Plaintiffs allegations are lengthy and complicated, and will not be fully set forth here. As relevant to the instant motion, the gravamen of plaintiffs claims is that after a barn housing plaintiffs valuable motorcycle collection was destroyed by fire, the moving defendants acted in concert with the local government, sheriffs department and plaintiffs insurance company to violate plaintiffs constitutional rights by using improper and even criminal investigative tactics, and ultimately effecting the denial of insurance coverage on the loss.

DISCUSSION

I. Standard on Motions to Dismiss Pursuant to Fed. R. Civ. Proc. 12(b)(1) and 12(b)(6)

In considering a motion to dismiss for lack of subject matter jurisdiction pursuant to Fed. R. Civ. Proc. 12(b)(1), the Court may consider the pleadings, as well as other evidence, such as affidavits, to determine any disputed jurisdictional issues of fact. See Antares Aircraft v. Federal Republic of Nigeria, 948 F.2d 90, 96 (2d Cir.1991), vacated on other grounds, 505 U.S. 1215, 112 S.Ct. 3020, 120 L.Ed.2d 892 (1992).
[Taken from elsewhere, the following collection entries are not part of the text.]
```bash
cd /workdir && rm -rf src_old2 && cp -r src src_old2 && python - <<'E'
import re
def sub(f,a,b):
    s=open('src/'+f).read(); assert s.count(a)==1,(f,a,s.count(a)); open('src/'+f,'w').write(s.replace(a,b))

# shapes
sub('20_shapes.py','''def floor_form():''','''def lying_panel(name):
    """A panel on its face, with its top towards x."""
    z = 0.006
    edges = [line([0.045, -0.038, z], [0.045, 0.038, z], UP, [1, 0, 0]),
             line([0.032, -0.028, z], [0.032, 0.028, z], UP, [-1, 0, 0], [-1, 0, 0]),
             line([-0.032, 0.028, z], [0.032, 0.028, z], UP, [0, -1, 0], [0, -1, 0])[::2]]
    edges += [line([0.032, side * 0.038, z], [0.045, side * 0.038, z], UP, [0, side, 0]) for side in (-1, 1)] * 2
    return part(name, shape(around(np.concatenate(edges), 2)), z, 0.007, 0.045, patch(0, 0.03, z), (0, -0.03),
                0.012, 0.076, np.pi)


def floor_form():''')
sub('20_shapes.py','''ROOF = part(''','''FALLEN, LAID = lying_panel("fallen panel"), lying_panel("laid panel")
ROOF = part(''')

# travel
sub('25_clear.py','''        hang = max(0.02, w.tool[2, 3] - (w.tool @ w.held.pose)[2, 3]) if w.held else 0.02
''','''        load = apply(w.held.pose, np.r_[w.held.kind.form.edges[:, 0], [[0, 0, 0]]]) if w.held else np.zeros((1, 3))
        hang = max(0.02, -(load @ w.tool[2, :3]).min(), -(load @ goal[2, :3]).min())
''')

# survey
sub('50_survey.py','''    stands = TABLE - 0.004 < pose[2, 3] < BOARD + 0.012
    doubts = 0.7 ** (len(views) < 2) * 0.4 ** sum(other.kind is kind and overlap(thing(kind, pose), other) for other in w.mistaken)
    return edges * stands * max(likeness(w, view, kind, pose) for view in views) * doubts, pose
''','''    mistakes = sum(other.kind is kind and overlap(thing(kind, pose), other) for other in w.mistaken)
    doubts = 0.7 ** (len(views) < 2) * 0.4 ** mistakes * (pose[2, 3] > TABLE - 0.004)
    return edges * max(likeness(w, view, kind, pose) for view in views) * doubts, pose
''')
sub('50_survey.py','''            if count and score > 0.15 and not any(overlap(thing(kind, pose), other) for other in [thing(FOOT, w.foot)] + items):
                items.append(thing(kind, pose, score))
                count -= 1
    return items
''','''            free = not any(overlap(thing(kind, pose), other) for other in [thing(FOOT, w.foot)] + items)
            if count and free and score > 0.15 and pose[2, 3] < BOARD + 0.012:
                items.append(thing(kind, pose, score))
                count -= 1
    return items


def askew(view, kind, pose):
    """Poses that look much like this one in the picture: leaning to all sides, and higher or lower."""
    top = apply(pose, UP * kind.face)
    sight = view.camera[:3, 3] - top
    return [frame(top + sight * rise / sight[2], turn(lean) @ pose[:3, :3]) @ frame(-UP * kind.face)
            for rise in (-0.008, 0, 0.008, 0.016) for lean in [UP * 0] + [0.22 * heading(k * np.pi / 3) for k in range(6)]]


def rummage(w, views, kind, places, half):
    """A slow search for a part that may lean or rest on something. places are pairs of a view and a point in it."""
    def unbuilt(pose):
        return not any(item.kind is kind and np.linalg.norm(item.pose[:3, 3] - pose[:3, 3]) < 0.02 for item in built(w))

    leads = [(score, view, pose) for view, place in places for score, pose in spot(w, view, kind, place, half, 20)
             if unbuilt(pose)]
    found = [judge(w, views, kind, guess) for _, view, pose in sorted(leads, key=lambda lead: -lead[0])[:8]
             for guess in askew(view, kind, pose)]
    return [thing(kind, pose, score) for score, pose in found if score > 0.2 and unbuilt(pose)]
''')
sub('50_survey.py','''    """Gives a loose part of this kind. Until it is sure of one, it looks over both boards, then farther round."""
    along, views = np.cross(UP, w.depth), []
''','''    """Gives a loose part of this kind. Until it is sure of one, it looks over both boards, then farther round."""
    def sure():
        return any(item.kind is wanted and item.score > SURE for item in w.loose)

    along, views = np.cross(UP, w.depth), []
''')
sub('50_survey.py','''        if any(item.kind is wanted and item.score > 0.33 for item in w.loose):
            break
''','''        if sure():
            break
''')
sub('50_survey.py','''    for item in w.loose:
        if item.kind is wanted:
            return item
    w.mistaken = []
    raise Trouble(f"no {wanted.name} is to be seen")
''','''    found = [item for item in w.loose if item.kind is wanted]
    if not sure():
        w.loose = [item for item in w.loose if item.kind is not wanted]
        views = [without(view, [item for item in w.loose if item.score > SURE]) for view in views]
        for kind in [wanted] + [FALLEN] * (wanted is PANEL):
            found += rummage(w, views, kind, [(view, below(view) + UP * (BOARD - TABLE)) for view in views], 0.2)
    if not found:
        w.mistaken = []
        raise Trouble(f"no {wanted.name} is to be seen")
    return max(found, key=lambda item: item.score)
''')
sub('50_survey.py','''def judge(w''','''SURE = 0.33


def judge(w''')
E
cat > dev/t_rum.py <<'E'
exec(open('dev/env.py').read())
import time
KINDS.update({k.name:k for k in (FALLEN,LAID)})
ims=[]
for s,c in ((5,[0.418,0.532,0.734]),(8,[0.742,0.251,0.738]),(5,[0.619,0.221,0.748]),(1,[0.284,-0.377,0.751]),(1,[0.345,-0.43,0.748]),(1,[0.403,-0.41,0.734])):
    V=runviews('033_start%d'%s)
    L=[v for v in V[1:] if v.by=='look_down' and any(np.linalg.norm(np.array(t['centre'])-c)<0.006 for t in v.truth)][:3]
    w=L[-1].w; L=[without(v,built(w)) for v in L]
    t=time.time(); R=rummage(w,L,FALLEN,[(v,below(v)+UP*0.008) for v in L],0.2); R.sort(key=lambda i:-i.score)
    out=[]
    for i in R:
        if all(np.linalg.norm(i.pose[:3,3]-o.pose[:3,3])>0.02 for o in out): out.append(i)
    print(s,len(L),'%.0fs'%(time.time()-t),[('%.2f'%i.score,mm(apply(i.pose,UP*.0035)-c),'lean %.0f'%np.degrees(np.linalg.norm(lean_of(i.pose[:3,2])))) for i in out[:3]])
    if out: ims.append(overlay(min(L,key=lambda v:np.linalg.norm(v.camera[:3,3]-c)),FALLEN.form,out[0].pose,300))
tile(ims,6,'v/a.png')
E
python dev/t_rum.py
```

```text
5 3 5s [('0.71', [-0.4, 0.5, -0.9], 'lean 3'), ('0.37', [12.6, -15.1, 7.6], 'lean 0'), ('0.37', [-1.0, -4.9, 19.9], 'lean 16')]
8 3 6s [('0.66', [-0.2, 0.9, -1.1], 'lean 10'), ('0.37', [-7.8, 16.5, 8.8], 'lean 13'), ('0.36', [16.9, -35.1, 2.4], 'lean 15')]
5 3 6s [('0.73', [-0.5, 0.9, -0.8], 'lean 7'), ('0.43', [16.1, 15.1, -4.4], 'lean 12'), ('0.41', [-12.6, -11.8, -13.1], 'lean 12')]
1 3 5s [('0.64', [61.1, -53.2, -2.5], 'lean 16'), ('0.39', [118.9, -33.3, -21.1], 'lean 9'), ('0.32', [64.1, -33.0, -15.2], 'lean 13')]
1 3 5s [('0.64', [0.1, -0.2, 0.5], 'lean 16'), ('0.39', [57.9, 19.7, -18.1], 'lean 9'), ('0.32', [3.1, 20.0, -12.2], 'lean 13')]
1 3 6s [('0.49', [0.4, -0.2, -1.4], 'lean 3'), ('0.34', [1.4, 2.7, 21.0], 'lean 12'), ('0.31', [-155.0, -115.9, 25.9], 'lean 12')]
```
In deciding a motion to dismiss for failure to state a claim under Fed. R. Civ. Proc. 12(b)(6), the court’s review is limited to the complaint, as well as those documents attached to the complaint or incorporated therein by reference. See Newman & Schwartz v. Asplundh Tree Expert Co., 102 F.3d 660, 662 (2d Cir.1996). While the Court must “accept the allegations contained in the complaint as true, and draw all reasonable inferences in favor of the nonmovant,” Sheppard v. Beerman, 18 F.3d 147, 150 (2d Cir.1994), “bald assertions and conclusions of law will not suffice” to defeat a motion to dismiss. See Reddington v. Staten Island Univ. Hosp., 511 F.3d 126, 126 (2d Cir.2007). “[A] plaintiffs obligation ... requires more than labels and conclusions, and a formulaic recitation of the elements of a cause of action will not do. Factual allegations must be enough to raise a right to relief above the speculative level.” Bell Atlantic Corp. v. Twombly, 550 U.S. 544, 127 S.Ct. 1955 at 1964-1965, 167 L.Ed.2d 929 (2007) (citations omitted). See also Ashcroft v. Dept. of Corrections, 2007 WL 1989265, 2007 U.S. Dist. LEXIS 49079 (W.D.N.Y. 2007) (discussing and applying the Twom-bly standard). Thus, where a plaintiff “ha[s] not nudged [his] claims across the line from conceivable to plausible, [his] complaint must be dismissed.” Twombly, 127 S.Ct. at 1974.

II. Plaintiffs Claims

Plaintiff alleges two causes of action against the moving defendants. Plaintiffs first cause of action, pursuant to 42 U.S.C. § 1985 and the Fourteenth Amendment, alleges that the defendants conspired to violate plaintiffs right to equal protection by arbitrarily and maliciously singling him out for investigation and prosecution, in order to deny him the insurance proceeds to which he was entitled. Plaintiffs third cause of action and the Village’s cross claim collectively allege that the moving defendants maintained a custom and policy of investigating suspected criminal activity *620 in a manner that violated plaintiffs constitutional rights pursuant to 42 U.S.C. § 1983, and/or negligently failed to be aware that a Fraud Bureau investigator, William King, was committing crimes against plaintiff and his relatives.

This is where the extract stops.